Jonathan asked what the specific benefit of making it the default
would be. Rikki said it was mostly for convenience. When people
had multiple commits, the reviewer didn't have to worry about
squashing them.
Nicholas said he did that already anyway. But if the PR contained
orthoganol sets of stuff, he'd leave the commits as-is and do a
rebase. It didn't bother him either way, but he suggested
checking with Martin and Iain.
Dennis then raised the question of cadence. His proposal
suggested a minor release every three months and an LTS release
every year. The LTS would be restricted to critical fixes, like
when macOS broke everything, or wrong code fixes. There had been
some requests for an LTS, and though he thought all the betas and
release candidates we had were nice, very few people actually
tested them. All the regression reports tended to come in after
the release was pushed to the Linux packages. We always released
and then saw the consequences.
Timon thought we should keep in mind all the heavy refactoring
going on over the past year or so. That would impact this
negatively if it continued at that pace, so maybe there should be
some coordination there.
Dennis said that was why he was talking about limiting LTS to
critical fixes. Maintaining all the stable bug fixes would be too
much work. In certain cases, like if an industry user wanted a
specific non-critical bug fix, but didn't want to go through the
upgrade process, then we could add it to the LTS. Rikki agreed.
Dennis had hoped Martin or Iain could weigh in durin the meeting,
but it was a holiday week for them. He said he’d post the
proposal to the forums to get more feedback.
__UPDATE__: He posted [his request for
feedback](https://forum.dlang.org/post/[email protected]) on July 15th.
### zlib dependency problems
Steve said he'd been working on the Rayib D binding. As part of
that, he maintained an install script that unpacked the correct
prebuilt Raylib library so users didn't have to guess what to
download. He'd gotten a few reports from people trying it out
saying the install script didn't work. Usually, it was a link
error against libz. We were missing the `inflateEnd` symbol or
something like that. This always puzzled him because we had libz
compiled into Phobos.
Luna, who was doing some work on macOS, gave him a binary to try
for something she was working on and it had a missing libz
dependency. She told him she had to have a special libz
dependency because of the way the compiler worked, but he thought
that didn't make a lot of sense.
He'd also learned that Vladimir's ae library had an extra libz
dependency if you included the compresison stuff.

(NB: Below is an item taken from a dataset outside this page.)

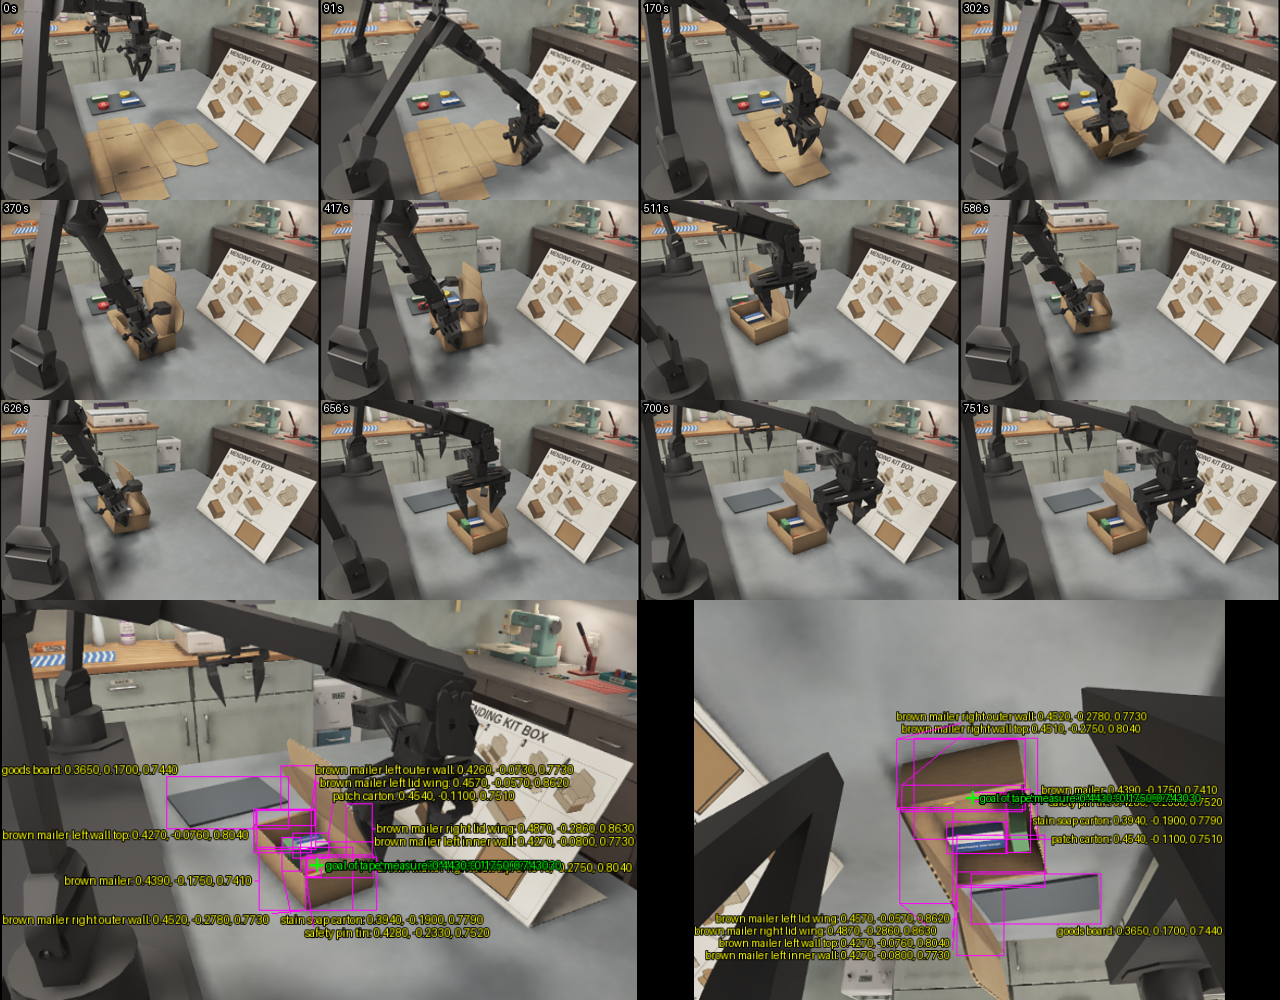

The source of this problem was that Linux systems had a policy of
stripping out libz dependencies from Phobos becaue they already
had a libz, and you should be depending on that instead. As such,
they'd been mucking with the build so that it didn't include the
libz C code that we compiled and instead linked against the
system libz library.
This was okay as long as you were using Phobos symbols that
dependend on libz. With dynamic linking, you depended on Phobos,
Phobos depended on libz, and it just worked. But if you used any
of those zlib C functions directly, which he was doing in his
install script via iopipe, then it wouldn't link. You ended up
with the situation that if you installed the blessed compiler
from the operating system, it didn't build code that normally
built with our compiler releases.
He wanted to try to figure out what to do about it. His first
thought was that we should make it standard practice to link
against libz, since Phobos linked against it anyway. We should
also consider removing it completely from Phobos v3. It had been
there since D1, and it was the only C package we included like
that. We had `std.net.curl`, but curl was loaded dynamically.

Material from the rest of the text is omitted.